The Bank Secrecy Act requires any individual with more than $10,000 in a foreign bank account during a calendar year to file an FBAR with the IRS (31 C.F.R. §§ 1010.350(a), 1010.306(c)). For non-willful failures, the statute authorizes a civil penalty of up to $10,000 for each violation (31 U.S.C. § 5321(a)(5)(B)). If an individual willfully fails to file, the statute authorizes a civil penalty of up to the greater of either $100,000 or 50% of the account value at the time of the violation (31 U.S.C. § 5321(a)(5)(C)-(D)).

Tuncay Saydam, a dual citizen of Turkey and the United States, was assessed a penalty of $437,564 by the U.S. Internal Revenue Service (IRS) on March 1, 2021, for willfully failing to report foreign bank accounts for the years 2013 through 2017. The Government initiated a lawsuit to reduce this assessment to judgment. Following a jury trial, the jury returned a verdict finding Saydam guilty of willful violation of the reporting statute for all five years.

The penalties were calculated by using the highest maximum aggregate account balance across the period ($875,127 in 2014), dividing that amount in half ($437,564), and splitting the resulting figure proportionally among the five years. The maximum aggregate account balances and corresponding penalties assessed were: $847,826 ($129,346) for 2013; $875,127 ($133,511) for 2014; $719,472 ($109,764) for 2015; $213,456 ($32,565) for 2016; and $212,229 ($32,378) for 2017. With interest, the total penalty due was $544,933.

In a separate Tax Court proceeding (Saydam v.
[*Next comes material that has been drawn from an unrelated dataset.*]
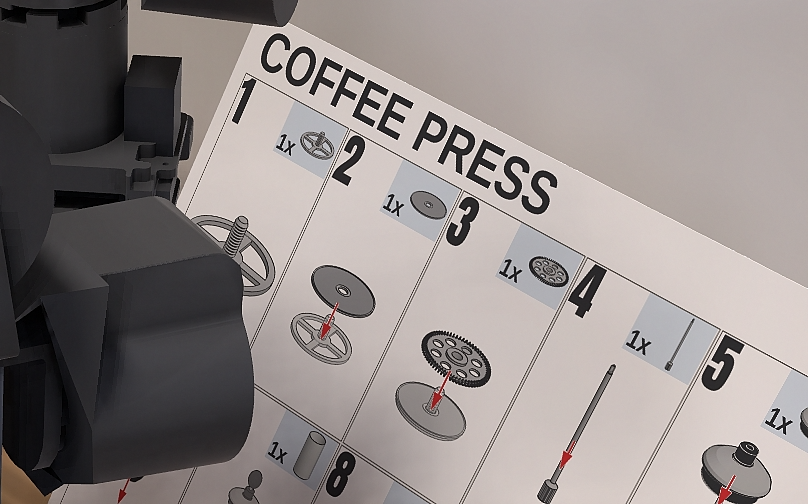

Comm’r, No. 12312-23), the parties stipulated to deficiencies in income tax and penalties under 26 U.S.C. § 6662(b)(7) (undisclosed foreign financial asset understatement penalties) and 26 U.S.C. § 6663 (tax fraud penalties) for those years. The Government’s final stipulated tax loss for the years 2013 through 2017, not including penalties, totaled $29,006.

Taxpayer’s Request for Relief

Following the jury verdict of willfulness, Saydam moved to reduce the assessed penalty under the Excessive Fines Clause of the Eighth Amendment, which states that "excessive fines [shall not be] imposed" (U.S. Const. amend. VIII).

The Government opposed the motion, arguing that Saydam had waived or forfeited his Eighth Amendment challenge, that the clause did not apply to FBAR penalties, and that even if it did, the penalty was not excessive.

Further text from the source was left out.